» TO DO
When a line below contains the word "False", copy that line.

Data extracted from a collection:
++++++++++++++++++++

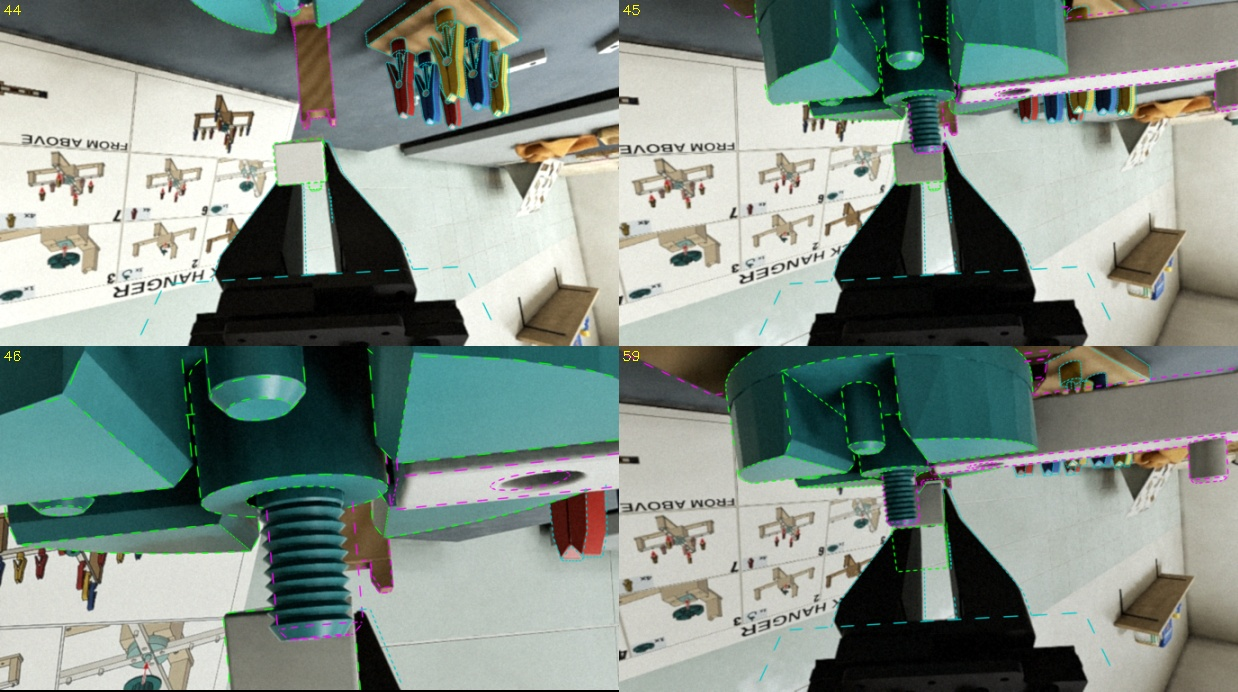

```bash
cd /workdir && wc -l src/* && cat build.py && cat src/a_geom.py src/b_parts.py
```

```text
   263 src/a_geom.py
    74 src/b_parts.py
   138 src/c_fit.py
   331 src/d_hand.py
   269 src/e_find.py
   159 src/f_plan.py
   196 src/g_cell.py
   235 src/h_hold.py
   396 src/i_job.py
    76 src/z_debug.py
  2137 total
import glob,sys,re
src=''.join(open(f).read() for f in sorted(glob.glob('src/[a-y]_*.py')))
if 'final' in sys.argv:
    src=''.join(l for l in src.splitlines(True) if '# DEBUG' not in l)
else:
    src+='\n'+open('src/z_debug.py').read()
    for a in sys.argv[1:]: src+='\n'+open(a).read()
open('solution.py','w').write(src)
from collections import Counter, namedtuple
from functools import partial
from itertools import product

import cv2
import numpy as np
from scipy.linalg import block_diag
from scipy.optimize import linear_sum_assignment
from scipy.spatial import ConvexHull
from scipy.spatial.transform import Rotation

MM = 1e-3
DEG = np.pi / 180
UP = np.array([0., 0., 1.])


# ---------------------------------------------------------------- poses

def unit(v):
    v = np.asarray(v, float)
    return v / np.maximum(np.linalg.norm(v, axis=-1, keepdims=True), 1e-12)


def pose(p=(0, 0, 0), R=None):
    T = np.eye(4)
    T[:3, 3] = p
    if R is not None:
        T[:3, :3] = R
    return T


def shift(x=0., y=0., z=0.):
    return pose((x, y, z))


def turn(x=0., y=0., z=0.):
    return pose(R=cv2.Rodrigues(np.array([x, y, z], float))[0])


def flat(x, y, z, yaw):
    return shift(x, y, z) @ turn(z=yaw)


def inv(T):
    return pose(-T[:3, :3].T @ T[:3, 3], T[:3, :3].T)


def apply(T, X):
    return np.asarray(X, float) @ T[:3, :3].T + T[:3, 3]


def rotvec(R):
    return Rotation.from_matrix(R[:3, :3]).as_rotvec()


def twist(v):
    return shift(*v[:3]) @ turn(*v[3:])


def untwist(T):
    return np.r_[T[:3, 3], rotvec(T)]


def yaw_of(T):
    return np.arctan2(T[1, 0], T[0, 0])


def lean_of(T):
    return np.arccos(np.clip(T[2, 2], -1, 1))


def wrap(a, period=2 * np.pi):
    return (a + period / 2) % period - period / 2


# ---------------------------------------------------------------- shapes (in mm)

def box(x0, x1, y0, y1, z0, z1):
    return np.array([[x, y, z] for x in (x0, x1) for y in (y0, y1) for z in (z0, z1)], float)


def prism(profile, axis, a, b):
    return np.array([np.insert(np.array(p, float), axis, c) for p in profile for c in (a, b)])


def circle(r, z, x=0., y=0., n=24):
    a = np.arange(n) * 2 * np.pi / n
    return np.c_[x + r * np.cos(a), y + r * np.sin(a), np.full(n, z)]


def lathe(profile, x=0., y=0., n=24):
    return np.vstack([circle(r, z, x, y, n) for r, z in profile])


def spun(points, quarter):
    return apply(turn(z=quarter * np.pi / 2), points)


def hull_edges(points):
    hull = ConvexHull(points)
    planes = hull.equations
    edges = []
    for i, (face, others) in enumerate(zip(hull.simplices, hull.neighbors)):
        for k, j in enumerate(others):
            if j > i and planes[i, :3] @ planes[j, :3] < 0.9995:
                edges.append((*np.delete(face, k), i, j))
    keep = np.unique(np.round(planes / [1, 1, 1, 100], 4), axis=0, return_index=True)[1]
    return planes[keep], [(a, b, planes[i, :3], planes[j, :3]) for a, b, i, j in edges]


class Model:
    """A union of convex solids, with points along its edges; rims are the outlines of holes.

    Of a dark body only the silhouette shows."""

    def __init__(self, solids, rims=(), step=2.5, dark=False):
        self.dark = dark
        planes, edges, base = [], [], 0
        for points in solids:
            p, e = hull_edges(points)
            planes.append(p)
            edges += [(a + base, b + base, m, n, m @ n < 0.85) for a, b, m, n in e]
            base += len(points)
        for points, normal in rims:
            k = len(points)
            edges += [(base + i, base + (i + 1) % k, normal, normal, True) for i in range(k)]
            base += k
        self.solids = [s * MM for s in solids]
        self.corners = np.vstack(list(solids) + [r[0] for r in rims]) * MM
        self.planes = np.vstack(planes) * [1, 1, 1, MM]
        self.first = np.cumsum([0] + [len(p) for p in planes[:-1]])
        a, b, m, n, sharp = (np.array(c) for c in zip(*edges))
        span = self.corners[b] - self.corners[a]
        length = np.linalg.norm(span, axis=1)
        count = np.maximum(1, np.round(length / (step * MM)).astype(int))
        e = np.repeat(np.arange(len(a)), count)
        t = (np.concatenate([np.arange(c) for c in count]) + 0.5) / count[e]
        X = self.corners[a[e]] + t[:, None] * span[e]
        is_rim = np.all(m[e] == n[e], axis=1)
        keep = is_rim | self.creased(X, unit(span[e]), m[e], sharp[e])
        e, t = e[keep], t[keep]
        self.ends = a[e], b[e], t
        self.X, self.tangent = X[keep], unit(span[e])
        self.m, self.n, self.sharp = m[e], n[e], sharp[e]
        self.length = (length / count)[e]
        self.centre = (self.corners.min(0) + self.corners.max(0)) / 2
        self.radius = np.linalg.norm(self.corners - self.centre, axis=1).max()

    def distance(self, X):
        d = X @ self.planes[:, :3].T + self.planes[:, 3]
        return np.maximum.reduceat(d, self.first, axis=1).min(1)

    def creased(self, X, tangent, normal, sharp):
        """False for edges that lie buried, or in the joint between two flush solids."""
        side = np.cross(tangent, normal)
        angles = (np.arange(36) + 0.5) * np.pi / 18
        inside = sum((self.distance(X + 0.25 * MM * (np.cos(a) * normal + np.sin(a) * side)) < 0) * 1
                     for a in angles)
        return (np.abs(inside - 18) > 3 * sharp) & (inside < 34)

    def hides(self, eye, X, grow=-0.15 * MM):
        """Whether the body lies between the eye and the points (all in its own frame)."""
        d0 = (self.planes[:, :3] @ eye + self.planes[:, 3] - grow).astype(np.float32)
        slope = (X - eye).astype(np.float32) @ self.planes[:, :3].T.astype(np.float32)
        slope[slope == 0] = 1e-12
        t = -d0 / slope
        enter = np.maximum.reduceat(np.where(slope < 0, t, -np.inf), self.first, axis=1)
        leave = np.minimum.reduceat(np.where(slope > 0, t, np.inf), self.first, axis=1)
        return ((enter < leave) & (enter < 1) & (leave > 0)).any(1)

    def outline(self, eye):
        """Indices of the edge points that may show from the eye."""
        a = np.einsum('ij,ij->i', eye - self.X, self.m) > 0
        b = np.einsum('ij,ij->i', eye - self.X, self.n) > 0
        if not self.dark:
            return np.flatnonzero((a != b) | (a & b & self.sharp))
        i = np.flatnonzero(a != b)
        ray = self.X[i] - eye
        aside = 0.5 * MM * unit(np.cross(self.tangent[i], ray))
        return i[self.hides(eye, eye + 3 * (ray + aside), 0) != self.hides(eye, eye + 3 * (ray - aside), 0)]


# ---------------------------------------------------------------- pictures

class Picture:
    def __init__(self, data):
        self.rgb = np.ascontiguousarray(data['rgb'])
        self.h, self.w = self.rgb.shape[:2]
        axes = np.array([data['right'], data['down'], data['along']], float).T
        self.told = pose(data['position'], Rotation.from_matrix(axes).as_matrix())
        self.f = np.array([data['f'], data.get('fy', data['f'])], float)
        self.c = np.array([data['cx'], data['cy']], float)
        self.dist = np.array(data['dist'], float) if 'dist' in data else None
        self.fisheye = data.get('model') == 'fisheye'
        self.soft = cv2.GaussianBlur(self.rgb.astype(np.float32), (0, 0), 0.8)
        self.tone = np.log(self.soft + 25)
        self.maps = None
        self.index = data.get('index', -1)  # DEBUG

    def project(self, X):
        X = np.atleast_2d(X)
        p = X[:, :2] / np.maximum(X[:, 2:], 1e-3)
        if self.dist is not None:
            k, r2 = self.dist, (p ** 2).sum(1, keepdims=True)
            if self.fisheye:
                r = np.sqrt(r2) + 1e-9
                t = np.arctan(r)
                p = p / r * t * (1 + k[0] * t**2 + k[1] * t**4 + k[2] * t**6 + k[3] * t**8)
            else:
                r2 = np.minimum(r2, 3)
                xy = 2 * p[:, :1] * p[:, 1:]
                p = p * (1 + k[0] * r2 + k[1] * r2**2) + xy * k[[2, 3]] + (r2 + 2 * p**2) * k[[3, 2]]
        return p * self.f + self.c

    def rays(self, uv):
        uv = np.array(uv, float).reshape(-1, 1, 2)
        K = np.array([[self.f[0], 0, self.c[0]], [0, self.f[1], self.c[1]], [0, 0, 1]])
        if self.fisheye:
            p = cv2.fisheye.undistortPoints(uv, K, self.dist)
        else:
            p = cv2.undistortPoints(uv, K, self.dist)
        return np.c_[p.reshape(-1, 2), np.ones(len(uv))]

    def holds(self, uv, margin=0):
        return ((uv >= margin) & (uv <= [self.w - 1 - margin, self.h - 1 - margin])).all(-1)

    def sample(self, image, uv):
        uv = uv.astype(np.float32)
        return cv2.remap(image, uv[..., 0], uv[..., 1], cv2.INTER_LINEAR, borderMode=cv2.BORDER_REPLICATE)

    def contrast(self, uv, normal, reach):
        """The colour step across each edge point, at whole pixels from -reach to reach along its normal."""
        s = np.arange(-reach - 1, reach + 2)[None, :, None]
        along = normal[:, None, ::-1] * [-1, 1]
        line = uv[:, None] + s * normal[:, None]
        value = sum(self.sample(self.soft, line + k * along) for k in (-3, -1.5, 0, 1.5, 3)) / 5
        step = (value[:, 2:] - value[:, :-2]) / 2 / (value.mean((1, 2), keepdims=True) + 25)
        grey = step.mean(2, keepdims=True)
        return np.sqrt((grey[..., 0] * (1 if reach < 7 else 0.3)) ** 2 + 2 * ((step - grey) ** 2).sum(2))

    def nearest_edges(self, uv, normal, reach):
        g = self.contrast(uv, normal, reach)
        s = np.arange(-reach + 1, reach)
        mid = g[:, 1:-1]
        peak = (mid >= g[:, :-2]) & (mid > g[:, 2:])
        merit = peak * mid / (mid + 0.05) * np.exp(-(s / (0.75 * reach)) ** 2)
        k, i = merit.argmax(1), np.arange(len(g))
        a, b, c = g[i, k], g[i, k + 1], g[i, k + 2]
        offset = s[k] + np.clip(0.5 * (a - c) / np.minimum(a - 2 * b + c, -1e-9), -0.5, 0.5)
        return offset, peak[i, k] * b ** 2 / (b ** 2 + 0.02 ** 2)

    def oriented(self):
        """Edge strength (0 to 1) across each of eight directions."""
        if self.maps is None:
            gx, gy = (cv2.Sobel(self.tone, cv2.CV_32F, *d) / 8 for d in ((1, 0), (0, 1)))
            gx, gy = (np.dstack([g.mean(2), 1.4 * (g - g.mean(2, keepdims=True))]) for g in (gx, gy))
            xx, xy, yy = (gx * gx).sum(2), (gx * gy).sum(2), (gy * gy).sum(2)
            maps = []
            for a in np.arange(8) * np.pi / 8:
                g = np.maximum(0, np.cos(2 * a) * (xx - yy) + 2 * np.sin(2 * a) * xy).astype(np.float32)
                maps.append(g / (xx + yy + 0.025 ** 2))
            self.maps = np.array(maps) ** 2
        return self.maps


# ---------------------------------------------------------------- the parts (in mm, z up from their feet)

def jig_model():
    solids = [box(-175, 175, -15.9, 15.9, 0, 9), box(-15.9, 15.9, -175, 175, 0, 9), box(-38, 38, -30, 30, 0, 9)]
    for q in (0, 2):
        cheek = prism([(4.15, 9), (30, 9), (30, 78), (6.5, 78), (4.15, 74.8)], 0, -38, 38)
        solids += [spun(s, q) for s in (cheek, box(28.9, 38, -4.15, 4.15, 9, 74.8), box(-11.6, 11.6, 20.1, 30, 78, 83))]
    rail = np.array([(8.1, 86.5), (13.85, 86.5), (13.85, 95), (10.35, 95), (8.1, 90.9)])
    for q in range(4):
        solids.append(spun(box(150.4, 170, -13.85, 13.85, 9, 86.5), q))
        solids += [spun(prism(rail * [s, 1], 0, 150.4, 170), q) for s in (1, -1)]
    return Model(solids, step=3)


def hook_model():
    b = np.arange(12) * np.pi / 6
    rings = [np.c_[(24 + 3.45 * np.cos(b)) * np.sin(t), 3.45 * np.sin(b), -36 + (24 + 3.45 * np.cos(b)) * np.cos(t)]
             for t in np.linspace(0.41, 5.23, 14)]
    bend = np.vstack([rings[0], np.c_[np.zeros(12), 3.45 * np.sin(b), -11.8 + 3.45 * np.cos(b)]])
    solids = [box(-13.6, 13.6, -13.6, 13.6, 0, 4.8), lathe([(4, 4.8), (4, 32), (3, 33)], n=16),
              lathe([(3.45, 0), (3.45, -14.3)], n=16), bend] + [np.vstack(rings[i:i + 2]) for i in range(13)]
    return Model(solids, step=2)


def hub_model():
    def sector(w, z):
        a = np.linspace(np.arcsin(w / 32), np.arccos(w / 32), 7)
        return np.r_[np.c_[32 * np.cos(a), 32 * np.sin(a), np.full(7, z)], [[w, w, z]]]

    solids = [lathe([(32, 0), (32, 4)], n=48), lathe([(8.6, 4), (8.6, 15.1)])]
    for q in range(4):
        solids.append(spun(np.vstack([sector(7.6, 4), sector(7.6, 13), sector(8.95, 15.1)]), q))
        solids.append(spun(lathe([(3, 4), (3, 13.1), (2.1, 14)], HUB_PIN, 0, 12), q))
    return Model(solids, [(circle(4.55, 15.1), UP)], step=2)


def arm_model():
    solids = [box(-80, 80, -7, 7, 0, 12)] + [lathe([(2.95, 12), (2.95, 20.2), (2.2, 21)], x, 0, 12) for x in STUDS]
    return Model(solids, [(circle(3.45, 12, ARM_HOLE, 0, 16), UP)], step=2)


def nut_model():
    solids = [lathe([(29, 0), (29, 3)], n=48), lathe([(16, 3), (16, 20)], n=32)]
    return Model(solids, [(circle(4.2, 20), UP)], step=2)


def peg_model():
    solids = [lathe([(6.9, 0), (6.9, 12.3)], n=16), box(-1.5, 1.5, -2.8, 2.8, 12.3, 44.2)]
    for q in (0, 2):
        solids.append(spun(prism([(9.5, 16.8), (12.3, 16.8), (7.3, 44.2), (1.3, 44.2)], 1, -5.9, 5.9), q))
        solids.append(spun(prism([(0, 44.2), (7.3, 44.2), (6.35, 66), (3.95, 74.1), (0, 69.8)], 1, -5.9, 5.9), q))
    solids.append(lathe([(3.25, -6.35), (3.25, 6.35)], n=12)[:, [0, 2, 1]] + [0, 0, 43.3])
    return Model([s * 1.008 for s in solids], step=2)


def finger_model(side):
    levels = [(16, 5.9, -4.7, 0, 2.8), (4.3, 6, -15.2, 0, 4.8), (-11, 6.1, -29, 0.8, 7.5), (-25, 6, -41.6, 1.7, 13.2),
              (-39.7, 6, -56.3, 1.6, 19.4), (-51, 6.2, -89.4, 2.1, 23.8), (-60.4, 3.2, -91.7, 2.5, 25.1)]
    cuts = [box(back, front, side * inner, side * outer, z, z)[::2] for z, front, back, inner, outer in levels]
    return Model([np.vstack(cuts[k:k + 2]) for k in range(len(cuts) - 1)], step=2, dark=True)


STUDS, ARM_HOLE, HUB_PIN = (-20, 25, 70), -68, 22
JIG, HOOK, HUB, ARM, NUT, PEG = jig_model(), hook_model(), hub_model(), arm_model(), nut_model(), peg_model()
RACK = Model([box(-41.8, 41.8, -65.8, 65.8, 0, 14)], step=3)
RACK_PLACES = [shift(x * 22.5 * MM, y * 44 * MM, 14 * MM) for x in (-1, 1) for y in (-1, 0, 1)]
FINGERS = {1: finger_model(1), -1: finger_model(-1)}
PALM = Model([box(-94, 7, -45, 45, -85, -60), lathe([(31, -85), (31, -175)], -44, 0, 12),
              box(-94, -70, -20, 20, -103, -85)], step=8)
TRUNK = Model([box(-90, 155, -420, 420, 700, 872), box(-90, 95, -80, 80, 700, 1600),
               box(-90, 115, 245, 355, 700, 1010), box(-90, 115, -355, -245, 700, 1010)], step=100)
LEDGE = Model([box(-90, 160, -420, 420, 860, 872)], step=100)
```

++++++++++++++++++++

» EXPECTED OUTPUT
    def __init__(self, solids, rims=(), step=2.5, dark=False):
        """False for edges that lie buried, or in the joint between two flush solids."""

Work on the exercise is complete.